* Taxes up 1.2 bln euros ($1.6 bln), spending down by more
* Record majority see measures pass, reaction is key
* Ireland well on the road to recovery -finance minister
* Services sector, unemployment data help soften blow
By Padraic Halpin and Conor Humphries
DUBLIN, Dec 5 The Irish government tested the economy and a long-suffering public with a new 3.5 billion euro ($4.6 billion) dose of austerity on Wednesday, though better service sector and jobless data helped soften the blow a little.
Bailed-out Ireland has made a limited return to bond markets and is one of few euro zone countries to keep eking out mild growth, but with one of the highest budget deficits in Europe, it has little option but to further cut spending and hike taxes.
New measures included a politically incendiary property tax at a time when one in six homeowners are struggling to pay their mortgages and the budget was greeted by some 1,500 protesters outside parliament, a small number of whom clashed with police.
Finance Minister Michael Noonan said the government's aim was to ensure the wealthy made a fair contribution, but the cuts will try the patience of people in a country which has so far avoided large-scale protests seen elsewhere in Europe.
Striking a more restrained tone than his predecessor Brian Lenihan who ended his 2009 budget speech by claiming the economy had turned a corner, only to seek an EU/IMF bailout within a year, Noonan nevertheless said the end was in sight.
"When I stood before the house last year, the Irish government was locked out of bond markets. Our 2-year bond yields were almost 10 percent," Noonan told parliament, delivering the country's sixth budget in little over four years.

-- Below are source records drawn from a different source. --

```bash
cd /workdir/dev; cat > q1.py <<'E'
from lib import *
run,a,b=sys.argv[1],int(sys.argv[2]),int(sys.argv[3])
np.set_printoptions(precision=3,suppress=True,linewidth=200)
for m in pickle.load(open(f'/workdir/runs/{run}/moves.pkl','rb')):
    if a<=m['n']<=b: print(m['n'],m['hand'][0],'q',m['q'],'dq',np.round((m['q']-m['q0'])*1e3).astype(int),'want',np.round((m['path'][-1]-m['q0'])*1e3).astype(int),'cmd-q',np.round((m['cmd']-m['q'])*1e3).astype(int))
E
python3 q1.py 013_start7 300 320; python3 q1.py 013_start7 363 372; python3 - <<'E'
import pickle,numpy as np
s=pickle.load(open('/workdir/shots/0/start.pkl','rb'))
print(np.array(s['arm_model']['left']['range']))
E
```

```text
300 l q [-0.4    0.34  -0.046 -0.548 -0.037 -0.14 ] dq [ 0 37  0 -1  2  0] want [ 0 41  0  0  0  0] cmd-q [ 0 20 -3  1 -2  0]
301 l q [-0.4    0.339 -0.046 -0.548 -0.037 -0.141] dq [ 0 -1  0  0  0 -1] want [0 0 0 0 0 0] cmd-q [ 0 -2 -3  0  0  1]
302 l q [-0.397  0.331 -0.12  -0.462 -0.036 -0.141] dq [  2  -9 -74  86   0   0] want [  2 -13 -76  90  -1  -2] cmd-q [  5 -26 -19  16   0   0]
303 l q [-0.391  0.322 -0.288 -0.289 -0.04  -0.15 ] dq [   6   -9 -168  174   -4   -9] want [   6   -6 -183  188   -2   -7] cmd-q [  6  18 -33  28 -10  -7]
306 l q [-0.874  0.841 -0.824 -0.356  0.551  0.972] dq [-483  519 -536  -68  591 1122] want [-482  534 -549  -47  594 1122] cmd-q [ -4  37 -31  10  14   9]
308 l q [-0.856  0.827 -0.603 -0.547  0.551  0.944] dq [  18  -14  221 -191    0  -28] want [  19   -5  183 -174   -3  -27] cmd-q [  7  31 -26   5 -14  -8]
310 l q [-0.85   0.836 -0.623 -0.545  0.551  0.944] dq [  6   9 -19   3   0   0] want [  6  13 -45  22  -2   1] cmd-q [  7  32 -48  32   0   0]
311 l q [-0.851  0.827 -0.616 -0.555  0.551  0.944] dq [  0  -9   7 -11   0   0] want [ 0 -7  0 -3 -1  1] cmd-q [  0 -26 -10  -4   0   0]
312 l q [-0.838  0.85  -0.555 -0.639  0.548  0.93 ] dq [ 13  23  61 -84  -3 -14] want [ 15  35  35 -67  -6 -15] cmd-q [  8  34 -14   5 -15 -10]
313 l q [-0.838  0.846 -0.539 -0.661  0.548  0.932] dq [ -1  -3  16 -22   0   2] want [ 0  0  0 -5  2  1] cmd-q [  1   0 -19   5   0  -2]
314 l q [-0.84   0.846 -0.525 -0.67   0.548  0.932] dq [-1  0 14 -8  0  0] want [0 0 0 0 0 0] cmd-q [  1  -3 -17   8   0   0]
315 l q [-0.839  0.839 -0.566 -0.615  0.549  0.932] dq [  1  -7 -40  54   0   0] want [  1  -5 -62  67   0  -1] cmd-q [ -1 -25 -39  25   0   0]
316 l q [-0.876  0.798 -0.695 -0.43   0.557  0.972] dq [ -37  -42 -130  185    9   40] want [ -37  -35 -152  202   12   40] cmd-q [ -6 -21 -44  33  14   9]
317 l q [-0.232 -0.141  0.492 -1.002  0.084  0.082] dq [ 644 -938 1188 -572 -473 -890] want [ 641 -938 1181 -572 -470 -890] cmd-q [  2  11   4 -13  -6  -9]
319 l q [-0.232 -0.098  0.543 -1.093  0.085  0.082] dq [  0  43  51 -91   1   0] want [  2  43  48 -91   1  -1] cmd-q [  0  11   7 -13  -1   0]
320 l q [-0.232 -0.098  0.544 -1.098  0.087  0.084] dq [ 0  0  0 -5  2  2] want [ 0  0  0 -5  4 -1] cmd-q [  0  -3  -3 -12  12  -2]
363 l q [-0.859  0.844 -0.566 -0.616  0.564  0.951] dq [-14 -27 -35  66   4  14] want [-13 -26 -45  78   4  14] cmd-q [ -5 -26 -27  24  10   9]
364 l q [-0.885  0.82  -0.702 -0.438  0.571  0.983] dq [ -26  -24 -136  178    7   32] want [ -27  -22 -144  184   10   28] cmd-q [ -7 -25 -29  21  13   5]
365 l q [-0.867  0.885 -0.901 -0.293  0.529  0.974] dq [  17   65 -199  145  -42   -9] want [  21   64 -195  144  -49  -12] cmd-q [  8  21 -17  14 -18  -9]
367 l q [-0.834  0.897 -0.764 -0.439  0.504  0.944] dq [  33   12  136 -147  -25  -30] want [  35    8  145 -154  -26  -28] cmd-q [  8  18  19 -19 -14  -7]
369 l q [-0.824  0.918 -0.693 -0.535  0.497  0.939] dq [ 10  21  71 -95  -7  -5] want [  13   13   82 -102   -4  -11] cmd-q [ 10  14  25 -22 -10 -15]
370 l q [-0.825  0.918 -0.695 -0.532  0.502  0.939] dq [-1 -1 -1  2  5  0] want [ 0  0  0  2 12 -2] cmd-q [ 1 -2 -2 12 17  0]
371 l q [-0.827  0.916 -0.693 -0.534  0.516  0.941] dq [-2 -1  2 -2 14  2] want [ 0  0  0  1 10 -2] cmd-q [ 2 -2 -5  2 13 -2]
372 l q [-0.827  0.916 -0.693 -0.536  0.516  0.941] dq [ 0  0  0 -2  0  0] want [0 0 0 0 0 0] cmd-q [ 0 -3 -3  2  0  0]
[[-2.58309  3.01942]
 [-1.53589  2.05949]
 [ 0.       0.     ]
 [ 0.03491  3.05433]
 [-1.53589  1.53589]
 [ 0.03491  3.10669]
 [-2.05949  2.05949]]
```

"Now they are less than 2 percent. We have seen a total transformation in only 12 months ... We are now well on the road to recovery so let's look to the future with confidence."
The new measures come on top of 25 billion euros taken out of the economy since 2008, equivalent to 15 percent of annual output, although the rapid rate of services sector growth last month showed its ability to weather the cuts as well as Europe's downturn.
The services sector, which accounts for about 60 percent of the economy, grew at its fastest pace in five years while separate data on Wednesday showed that the jobless rate hit a 17-month low, helping to soften the budget blow.
With a record majority, the ministers had no problem pushing the first measures through parliament.
The broad thrust of the budget had already been agreed under the terms of Ireland's 85 billion euro EU/IMF bail-out, with 1.2 billion coming from new tax measures, and just under 2 billion saved through cuts to expenditure.
Noonan detailed the tax hikes, some aimed at wealthy pensioners, announcing cuts to capital gains taxes and pension relief, a hike in motor taxes and putting an extra euro of excise duty on a bottle of wine.
After tax receipts fell 0.5 percent behind target for 2012 following a big drop in November, he said the new measures would have a bigger carry over effect than originally pencilled in and almost halve the next round of required tax hikes in a year's time to 500 million euros.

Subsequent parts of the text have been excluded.